Why use separate cells?

BoyntonStu

[BoyntonStu]

thanks for the input, i knew it wasnt that simple, but i was wondering where this 1.23 v comes from, what baseline is being used to arrive at that figure or is it untrue in all cases? if not all cases WHICH cases is it true IN?

stratous: in your example, then each cell has 2 v, makes sense, but is it possible to have different cells or groupings with their own wiring and connected to the battery in series, BUT all sharing the same BIG body of electrolyte/water? if this is possible, would it better or worse then having them all in seperate containers? im guessing there would be more heat and/or production with them all in one big container because they'd all be connected via the electrolyte and feeding off of each other, even though they would be fairly far apart. would the extra heat from this big stew of sorts justify the extra production?

Wiki "water electrolysis"

Thus, the standard potential of the water electrolysis cell is 1.23 V at 25 °C.

The positive voltage indicates the Gibbs Free Energy for electrolysis of water is greater than zero for these reactions.
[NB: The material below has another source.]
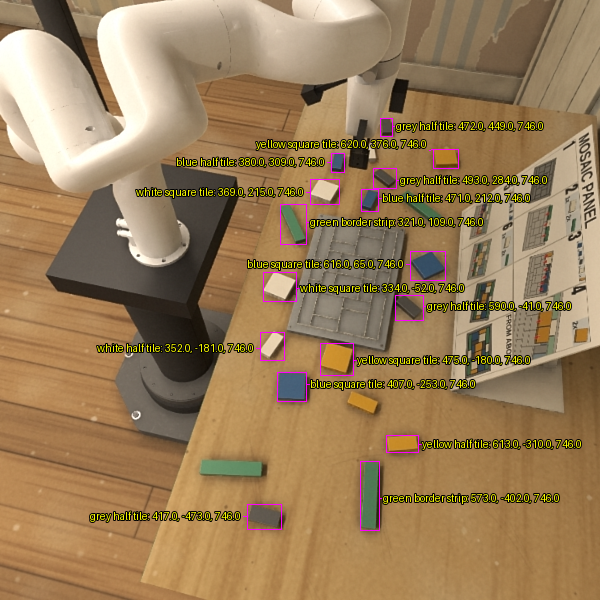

This can be found using the Nernst Equation at equilibrium. The reaction cannot occur without adding necessary energy, usually supplied by an external electrical power source but also possible with thermal energy.


BoyntonStu

[Stratous]

Do you mean 6 cannisters?

You can use a single cannister with 6 "U" plates. (unconnected)

There will be 7 voltage steps of 2 volts each.

Why use separate cells?

BoyntonStu

The U plates are basically resistors. Resistors have a by product of heat generation. You can use the design you described, but more heat generation is a by product meaning it is less efficient.

[BoyntonStu]

The U plates are basically resistors. Resistors have a by product of heat generation. You can use the design you described, but more heat generation is a by product meaning it is less efficient.

What, pray tell, is the difference in heat generation between a single cell with 6 U plates and 6 separate series connected cells?

Please expand on your theory.

BoyntonStu

[slimk]

"2. You can build 6 cells in a single bath, but you should place a nonconductive spacer between each cell. This will keep them from leaking current. You want the units isolated from each other as much as possible."

Q: In this scheme would only the water be contained seperately and a free flow of gases above the cell's be desired? would this kinda thing work?

it has seperate areas but then there is about a 2-4mm gap at the top so there is a little free flow of air between the areas, but as a container it is all sealed from outside air...

this seems like an interesting design, but what are its advantages? and what happens when you go over a big bump and the water splashes all around and all the areas mix leaving some areas with more water and others with less?